Ontario Court of Appeal Sets Aside NAFTA Award Owing to Apparent Bias of Party-Appointed Arbitrator │ Canada
In this Chambers Expert Focus article, Craig AB Ferris, KC and Scott Lucyk of Lawson Lundell LLP look at what happened after the Ontario Superior Court of Justice upheld an international arbitration award despite a finding of bias with regard to a party-appointed arbitrator.
Scott Lucyk
View firm profileIn Vento Motorcycles, Inc v Mexico, 2024 ONCA 82, the Ontario Court of Appeal set aside an award on the basis that Mexico offered undisclosed professional opportunities to its party-appointed arbitrator.
In overturning a lower court decision, the Ontario Court of Appeal clarified that an arbitral award must be set aside where there is a reasonable apprehension of bias with regard to one of the tribunal members. A party does not have to prove that bias may have impacted the outcome of the award.
This article highlights the different approaches of the application judge and the Ontario Court of Appeal, as well as the key takeaways for parties and their counsel.
Arbitral award initially upheld despite bias
Vento Motorcycles Inc (“Vento”) brought a claim against the United Mexican States (“Mexico”) under Chapter 11 of the North American Free Trade Agreement (NAFTA). After the arbitral panel rendered the final award in favour of Mexico, Vento learned that:
- Mexico’s appointed arbitrator had a series of undisclosed communications during the arbitration with the Mexican government, including with Mexico’s lead counsel in the arbitration; and
- those communications included discussions about the arbitrator’s potential inclusion in two of Mexico’s rosters for trade agreement arbitration panels.
In response, Vento applied to set aside the award based on a reasonable apprehension of bias.
“Once a finding of reasonable apprehension of bias is made, the adjudicator must be disqualified, Nothing less will do.”
The Ontario Superior Court of Justice found a reasonable apprehension of bias arising from Mexico’s offer of prestigious and valuable professional opportunities to the arbitrator.

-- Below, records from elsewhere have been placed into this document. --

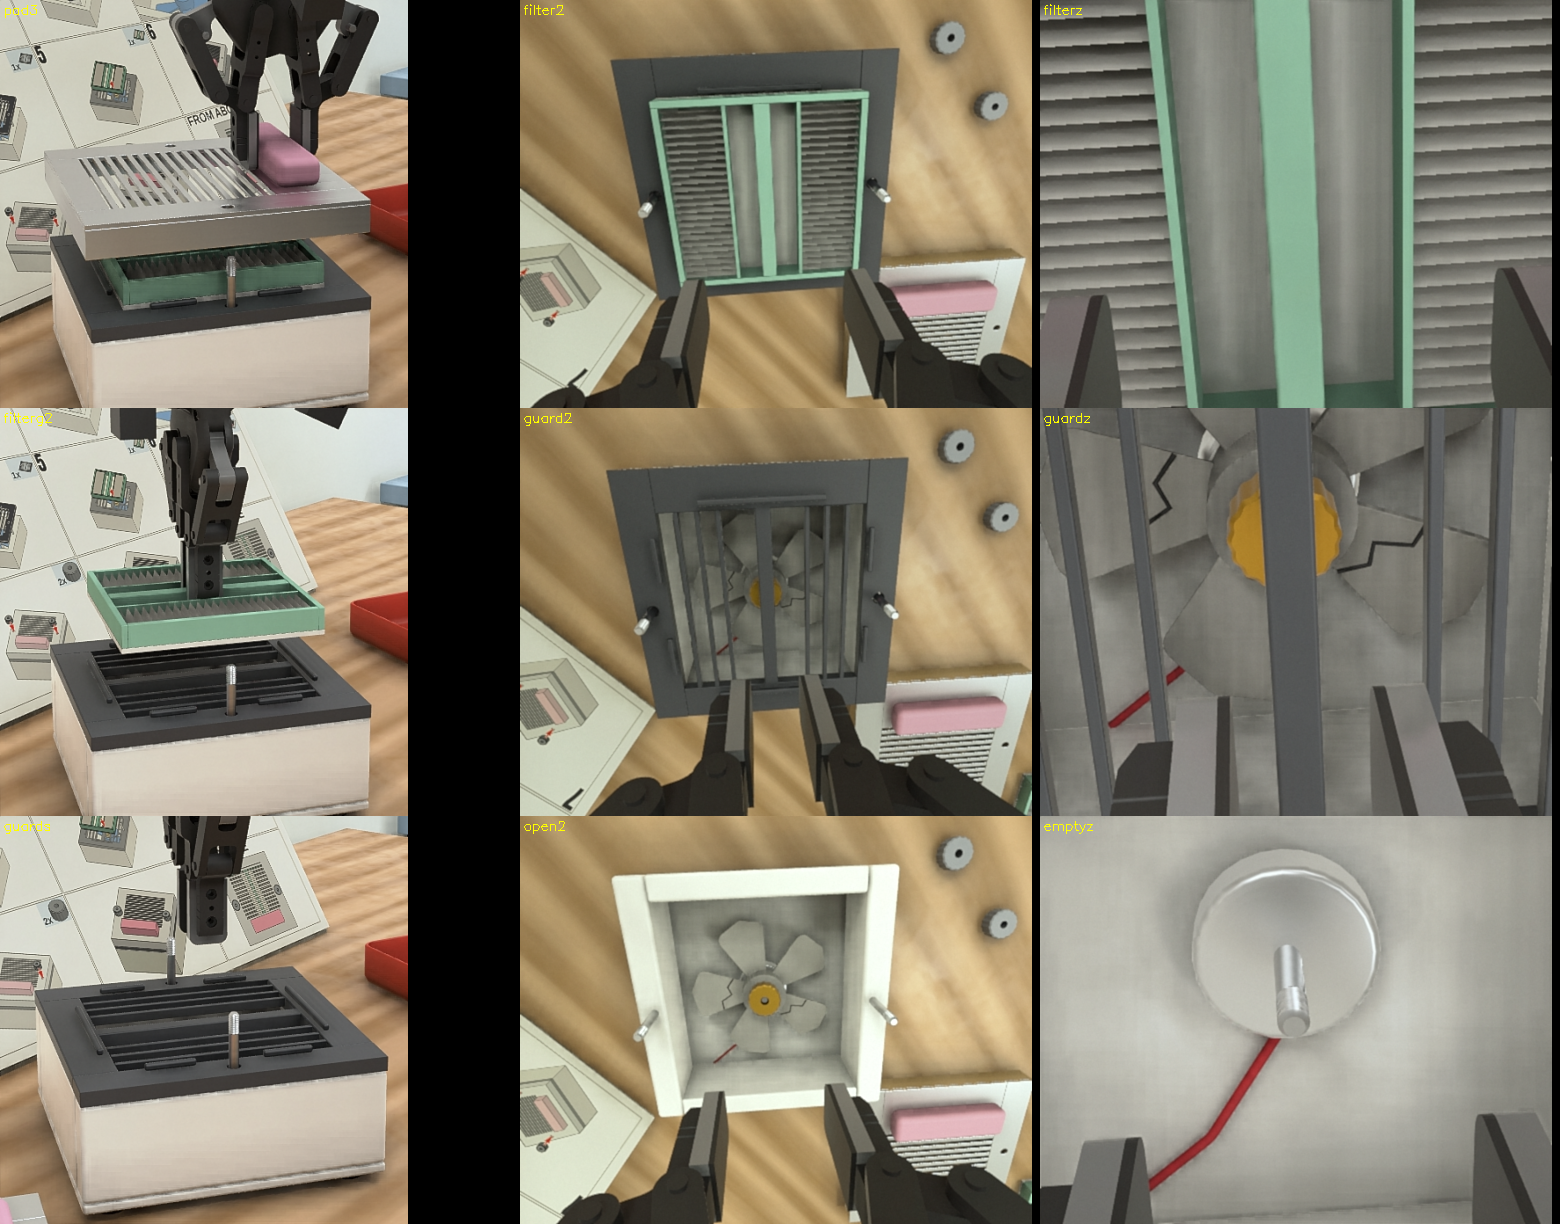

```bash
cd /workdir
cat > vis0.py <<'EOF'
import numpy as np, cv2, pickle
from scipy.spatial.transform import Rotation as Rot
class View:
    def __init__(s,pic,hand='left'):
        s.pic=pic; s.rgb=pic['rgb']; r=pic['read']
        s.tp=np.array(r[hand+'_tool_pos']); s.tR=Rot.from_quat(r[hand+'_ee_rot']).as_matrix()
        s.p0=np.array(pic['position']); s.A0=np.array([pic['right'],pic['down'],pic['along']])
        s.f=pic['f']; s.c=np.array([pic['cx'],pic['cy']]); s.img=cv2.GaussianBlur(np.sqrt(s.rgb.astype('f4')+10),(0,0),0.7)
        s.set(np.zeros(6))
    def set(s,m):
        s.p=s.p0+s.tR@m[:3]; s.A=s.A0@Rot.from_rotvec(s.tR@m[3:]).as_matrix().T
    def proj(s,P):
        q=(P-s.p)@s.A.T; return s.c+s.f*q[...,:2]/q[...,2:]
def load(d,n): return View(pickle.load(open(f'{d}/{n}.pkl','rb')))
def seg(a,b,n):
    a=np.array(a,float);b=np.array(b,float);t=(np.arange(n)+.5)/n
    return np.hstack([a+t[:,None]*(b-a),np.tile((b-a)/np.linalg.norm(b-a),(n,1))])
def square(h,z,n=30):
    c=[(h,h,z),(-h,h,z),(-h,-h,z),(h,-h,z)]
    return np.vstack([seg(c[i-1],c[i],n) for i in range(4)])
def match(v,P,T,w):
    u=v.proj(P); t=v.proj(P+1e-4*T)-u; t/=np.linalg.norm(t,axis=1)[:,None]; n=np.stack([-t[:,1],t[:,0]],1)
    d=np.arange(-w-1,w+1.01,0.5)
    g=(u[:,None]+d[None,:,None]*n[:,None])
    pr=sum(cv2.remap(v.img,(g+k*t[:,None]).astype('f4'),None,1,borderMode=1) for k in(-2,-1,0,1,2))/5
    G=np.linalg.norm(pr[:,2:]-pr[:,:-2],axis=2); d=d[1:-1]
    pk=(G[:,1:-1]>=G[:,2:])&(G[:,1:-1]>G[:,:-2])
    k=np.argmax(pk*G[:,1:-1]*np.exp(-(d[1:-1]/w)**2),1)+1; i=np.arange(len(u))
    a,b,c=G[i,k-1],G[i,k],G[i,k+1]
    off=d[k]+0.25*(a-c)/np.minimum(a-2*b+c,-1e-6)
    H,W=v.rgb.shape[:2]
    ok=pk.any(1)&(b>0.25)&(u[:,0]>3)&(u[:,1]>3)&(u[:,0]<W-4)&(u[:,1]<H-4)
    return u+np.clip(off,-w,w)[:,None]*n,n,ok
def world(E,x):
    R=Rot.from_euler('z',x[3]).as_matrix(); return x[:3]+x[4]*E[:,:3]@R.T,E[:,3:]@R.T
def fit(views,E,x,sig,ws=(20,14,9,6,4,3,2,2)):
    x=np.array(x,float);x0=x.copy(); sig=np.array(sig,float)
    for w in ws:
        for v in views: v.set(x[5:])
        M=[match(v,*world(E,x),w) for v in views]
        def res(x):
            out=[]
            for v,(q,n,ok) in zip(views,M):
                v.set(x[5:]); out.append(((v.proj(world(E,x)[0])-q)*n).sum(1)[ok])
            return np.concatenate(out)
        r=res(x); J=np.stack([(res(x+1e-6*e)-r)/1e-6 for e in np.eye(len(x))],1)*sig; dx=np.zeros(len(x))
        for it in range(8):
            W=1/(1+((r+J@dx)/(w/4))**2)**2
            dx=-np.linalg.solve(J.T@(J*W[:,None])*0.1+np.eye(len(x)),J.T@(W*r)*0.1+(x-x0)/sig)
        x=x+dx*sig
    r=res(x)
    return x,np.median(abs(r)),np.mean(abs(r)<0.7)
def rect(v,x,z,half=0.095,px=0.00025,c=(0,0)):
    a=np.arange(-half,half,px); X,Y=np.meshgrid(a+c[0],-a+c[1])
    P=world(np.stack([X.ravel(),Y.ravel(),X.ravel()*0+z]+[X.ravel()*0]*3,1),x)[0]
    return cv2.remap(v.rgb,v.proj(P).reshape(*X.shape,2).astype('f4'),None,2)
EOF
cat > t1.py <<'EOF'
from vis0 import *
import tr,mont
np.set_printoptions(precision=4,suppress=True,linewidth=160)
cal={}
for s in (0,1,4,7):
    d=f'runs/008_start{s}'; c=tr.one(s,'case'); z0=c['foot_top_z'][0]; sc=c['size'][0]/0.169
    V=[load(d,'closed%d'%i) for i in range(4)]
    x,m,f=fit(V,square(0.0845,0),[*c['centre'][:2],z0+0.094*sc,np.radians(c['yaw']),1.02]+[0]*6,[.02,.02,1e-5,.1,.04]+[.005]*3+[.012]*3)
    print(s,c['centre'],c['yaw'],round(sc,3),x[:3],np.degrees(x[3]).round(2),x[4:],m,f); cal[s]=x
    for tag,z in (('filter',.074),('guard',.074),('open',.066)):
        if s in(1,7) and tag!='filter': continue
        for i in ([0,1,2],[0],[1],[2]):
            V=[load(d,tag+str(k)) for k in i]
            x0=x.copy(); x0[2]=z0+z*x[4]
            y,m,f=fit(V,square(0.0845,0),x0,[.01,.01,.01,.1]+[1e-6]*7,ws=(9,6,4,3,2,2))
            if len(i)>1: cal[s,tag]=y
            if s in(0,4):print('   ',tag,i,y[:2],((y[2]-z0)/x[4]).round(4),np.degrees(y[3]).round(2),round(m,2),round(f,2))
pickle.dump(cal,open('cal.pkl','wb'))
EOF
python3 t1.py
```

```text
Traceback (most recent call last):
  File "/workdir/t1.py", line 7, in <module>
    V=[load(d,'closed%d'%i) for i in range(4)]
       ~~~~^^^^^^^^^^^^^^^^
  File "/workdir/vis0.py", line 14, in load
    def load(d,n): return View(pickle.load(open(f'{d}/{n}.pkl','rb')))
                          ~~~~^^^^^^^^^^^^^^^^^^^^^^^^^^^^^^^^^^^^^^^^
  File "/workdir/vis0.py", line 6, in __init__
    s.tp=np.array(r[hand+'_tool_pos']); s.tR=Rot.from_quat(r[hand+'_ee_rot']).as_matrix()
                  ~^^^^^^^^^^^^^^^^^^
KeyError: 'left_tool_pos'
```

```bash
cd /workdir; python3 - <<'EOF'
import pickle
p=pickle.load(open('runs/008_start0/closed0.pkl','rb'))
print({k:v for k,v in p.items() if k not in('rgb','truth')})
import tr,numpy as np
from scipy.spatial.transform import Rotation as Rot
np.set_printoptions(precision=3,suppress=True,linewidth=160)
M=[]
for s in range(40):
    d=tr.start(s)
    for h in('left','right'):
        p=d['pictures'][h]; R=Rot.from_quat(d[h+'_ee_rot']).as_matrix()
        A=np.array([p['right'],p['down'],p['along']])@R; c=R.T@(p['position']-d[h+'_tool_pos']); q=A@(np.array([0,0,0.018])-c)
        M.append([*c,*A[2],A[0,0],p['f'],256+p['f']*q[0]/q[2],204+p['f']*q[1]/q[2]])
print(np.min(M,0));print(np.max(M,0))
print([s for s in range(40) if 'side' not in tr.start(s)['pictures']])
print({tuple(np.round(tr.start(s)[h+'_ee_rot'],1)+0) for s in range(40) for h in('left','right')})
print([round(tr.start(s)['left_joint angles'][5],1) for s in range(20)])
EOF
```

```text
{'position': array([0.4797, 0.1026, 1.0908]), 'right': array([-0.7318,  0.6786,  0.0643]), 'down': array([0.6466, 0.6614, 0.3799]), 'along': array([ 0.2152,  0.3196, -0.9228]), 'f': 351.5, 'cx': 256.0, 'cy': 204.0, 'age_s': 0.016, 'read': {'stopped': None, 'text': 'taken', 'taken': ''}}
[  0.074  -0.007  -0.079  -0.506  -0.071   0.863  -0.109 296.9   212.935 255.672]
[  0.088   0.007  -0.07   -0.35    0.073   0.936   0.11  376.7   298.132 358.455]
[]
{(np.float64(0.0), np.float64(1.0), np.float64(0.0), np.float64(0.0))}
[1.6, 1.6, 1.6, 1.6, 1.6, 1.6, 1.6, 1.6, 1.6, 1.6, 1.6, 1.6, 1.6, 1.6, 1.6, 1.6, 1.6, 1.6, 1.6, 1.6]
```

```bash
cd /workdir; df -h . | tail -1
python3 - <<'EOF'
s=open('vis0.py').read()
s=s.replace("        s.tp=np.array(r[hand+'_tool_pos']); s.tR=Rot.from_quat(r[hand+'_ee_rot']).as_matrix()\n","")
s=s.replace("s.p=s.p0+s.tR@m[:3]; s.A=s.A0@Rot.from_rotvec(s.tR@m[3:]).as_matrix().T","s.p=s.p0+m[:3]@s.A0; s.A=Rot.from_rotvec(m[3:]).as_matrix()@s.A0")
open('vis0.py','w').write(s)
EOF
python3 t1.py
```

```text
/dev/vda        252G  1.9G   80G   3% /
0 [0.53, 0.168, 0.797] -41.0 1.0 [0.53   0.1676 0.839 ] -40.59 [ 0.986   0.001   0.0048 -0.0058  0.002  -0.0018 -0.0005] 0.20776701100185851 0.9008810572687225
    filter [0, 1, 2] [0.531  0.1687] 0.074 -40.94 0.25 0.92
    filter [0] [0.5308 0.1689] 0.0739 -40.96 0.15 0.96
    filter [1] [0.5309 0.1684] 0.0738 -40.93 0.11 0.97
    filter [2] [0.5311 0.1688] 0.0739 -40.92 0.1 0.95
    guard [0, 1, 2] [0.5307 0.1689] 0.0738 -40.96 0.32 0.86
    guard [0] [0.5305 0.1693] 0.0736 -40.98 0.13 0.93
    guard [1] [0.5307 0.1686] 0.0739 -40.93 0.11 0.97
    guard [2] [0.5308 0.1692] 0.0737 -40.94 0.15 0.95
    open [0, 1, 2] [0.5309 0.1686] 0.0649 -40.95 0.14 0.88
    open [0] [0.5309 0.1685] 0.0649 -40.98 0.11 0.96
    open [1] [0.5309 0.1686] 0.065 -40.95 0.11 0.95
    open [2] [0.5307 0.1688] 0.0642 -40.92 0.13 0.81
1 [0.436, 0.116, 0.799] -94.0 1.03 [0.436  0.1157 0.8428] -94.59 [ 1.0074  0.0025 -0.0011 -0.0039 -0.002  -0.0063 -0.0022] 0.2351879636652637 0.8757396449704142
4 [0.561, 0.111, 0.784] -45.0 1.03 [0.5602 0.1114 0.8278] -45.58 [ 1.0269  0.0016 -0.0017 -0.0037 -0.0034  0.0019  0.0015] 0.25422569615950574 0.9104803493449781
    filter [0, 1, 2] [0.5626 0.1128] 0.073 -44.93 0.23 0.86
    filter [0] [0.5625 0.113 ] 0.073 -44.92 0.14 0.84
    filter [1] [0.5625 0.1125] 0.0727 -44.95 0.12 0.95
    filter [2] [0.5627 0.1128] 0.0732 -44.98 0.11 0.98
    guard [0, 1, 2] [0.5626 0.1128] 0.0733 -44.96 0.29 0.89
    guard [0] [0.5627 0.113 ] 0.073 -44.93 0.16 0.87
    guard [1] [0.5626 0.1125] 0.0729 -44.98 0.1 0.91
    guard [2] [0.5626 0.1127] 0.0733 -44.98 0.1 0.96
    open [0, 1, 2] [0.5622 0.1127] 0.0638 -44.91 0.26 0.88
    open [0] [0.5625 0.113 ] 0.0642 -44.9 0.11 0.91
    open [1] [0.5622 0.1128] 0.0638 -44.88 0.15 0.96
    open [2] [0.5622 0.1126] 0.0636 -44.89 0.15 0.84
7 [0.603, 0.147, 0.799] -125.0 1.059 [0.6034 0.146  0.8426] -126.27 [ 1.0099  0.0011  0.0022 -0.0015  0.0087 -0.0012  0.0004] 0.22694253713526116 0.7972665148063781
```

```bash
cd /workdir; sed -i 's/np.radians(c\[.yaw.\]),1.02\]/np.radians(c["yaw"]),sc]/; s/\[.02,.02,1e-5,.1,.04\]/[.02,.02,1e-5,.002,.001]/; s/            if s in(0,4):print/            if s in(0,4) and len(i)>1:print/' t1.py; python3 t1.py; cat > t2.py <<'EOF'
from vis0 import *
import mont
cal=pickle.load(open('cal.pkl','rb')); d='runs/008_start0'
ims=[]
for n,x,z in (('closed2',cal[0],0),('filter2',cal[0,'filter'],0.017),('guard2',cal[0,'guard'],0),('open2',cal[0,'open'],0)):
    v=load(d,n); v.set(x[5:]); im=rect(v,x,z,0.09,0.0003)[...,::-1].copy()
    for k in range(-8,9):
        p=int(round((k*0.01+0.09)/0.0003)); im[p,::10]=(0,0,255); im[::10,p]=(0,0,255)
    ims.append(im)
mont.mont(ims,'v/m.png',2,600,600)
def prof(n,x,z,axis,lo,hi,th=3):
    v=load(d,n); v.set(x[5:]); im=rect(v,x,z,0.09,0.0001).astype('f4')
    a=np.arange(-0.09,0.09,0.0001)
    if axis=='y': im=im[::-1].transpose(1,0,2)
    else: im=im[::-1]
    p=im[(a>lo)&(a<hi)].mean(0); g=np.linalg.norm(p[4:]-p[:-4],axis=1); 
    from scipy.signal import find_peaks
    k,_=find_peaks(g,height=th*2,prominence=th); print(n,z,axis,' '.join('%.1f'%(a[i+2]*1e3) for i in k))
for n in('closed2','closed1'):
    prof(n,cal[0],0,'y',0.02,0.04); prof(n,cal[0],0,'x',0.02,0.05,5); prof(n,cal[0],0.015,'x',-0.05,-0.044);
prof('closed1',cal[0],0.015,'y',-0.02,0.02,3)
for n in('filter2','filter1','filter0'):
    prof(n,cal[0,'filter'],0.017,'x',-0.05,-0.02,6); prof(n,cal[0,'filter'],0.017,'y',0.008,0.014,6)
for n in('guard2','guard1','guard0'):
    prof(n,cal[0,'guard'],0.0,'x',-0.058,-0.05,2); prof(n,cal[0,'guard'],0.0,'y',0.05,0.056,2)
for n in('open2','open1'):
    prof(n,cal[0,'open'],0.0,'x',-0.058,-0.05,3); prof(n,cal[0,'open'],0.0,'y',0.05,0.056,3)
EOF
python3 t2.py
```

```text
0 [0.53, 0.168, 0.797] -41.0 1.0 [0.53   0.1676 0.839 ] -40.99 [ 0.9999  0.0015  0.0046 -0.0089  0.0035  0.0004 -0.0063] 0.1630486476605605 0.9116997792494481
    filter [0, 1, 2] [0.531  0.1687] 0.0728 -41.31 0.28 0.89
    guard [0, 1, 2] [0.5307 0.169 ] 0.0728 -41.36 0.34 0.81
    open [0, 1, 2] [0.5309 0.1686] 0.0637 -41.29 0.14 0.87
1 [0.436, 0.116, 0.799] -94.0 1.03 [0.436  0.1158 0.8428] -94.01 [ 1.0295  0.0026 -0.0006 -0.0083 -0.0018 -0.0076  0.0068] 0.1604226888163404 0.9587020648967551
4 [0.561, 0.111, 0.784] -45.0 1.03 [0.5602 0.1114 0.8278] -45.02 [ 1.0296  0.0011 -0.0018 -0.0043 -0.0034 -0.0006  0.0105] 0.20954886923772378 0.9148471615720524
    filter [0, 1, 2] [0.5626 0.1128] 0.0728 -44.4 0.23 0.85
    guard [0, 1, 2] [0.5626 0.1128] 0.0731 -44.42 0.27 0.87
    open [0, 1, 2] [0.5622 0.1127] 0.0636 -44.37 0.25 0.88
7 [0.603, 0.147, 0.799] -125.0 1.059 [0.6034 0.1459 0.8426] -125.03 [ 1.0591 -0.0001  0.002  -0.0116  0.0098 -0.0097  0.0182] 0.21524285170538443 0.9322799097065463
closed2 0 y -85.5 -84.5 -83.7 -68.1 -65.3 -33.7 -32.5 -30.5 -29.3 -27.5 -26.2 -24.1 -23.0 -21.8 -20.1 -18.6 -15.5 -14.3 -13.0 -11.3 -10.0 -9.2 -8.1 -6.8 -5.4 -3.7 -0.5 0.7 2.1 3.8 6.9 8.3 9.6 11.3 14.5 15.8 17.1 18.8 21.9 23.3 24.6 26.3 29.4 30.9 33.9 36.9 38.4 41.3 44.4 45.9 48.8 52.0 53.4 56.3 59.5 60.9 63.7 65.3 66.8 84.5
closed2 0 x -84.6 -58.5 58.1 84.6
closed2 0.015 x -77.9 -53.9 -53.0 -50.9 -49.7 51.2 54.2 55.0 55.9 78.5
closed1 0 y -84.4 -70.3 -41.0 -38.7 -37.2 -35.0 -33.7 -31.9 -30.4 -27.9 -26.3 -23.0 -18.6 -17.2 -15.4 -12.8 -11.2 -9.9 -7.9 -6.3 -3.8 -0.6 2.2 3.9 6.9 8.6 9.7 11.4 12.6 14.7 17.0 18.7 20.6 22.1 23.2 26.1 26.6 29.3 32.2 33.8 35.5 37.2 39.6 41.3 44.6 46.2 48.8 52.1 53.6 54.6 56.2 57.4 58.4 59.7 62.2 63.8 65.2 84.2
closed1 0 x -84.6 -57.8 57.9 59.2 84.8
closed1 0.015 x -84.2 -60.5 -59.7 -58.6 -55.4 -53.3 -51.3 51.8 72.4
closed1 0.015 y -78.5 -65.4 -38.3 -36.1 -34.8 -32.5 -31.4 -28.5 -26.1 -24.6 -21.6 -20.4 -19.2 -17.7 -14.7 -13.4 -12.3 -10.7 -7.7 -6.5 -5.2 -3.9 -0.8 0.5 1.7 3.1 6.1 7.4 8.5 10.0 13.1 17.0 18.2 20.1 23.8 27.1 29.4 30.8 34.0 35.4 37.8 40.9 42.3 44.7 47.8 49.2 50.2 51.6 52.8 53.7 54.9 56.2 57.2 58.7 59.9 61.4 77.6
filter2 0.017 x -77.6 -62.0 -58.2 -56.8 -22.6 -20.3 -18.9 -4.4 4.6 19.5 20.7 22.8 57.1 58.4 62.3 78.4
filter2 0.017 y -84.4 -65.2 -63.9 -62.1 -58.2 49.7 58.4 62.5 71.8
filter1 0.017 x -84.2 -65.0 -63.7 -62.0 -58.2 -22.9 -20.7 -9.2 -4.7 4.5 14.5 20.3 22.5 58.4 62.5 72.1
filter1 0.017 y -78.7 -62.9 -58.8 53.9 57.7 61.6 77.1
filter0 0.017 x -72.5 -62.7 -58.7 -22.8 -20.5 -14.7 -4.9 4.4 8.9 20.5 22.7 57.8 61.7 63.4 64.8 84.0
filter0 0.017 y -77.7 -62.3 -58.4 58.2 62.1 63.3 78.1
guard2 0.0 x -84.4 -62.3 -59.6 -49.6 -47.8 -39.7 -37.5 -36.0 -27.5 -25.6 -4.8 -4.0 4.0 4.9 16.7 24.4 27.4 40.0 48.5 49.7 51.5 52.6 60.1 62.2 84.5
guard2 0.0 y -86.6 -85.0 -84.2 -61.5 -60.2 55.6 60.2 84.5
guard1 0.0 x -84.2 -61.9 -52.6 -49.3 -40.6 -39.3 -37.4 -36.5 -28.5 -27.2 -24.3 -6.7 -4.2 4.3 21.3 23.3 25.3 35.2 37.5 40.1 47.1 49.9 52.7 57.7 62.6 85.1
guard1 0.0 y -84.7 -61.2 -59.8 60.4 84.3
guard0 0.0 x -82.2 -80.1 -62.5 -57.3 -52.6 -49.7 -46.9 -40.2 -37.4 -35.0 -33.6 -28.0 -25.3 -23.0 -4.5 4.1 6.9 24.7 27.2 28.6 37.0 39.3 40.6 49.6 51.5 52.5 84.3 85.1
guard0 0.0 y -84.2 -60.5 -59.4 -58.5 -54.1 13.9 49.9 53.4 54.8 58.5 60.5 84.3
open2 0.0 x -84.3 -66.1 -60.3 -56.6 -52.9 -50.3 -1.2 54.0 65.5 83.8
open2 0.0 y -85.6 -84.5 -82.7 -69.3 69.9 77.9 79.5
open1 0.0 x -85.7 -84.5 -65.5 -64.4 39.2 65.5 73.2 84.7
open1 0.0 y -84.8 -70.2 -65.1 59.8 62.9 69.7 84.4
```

Although a finding of reasonable apprehension of bias provided the Ontario Superior Court of Justice with a ground to set aside an arbitral award under the UNCITRAL Model Law, it declined to do so. The court cited a number of factors, as follows.
- The other two panel members were not tainted by the bias.
- The breach was not sufficiently serious. Nothing in the arbitrator’s conduct during the hearing itself gave rise to a reasonable apprehension of bias. There was also no evidence that the arbitrator had any ex parte communications with Mexico about the arbitration.
- It would be costly to set aside the award, given that the arbitration took five years to complete.
In the court’s view, the potential impact of the breach on the result of the hearings was the most important factor. The arbitrator did not have a deciding vote on the matter. The Ontario Superior Court of Justice held that bias neither undermined the reliability of the result nor produced any real unfairness or real practical injustice.
Ontario Court of Appeal sets the award aside
Vento appealed the decision. In response, Mexico did not challenge the finding that there was a reasonable apprehension of bias, but argued that the lower court properly exercised its discretion to uphold the award.
The Ontario Court of Appeal found that the judge erred in failing to set aside the award. The decision held that, once a finding of reasonable apprehension of bias is made, the adjudicator must be disqualified and the decision is void if it has already been reached. In the words of the court, “nothing less will do”.
The court made the following key points in denying the application judge’s discretion to not set aside the award.
- A reasonable apprehension of bias is a “major” breach of procedural fairness that irreparably undermines the integrity and legitimacy of the adjudicative process.
- The court cannot refuse to remedy a reasonable apprehension of bias by determining the bias was not sufficiently serious or because remedying would cause considerable inconvenience.
- Finality and efficiency of the arbitral process cannot be achieved at the expense of impartiality.
Ultimately, the Ontario Court of Appeal held that that the bias of the arbitrator tainted the decision of the entire panel because “it is impossible to know whether – or to what extent – the participation of a biased member affected a panel’s decision”. The appeal was allowed and the award was set aside.
Key takeaways
This decision by the Ontario Court of Appeal clarifies a court’s discretion where bias is found with regard to one tribunal member. The remedy is to set aside the award.
Counsel and arbitrator must carefully monitor and manage any potential bias throughout all stages of an arbitration. The Ontario Court of Appeal decision reinforces a party’s right to an impartial and independent tribunal, even where setting aside a decision may be costly.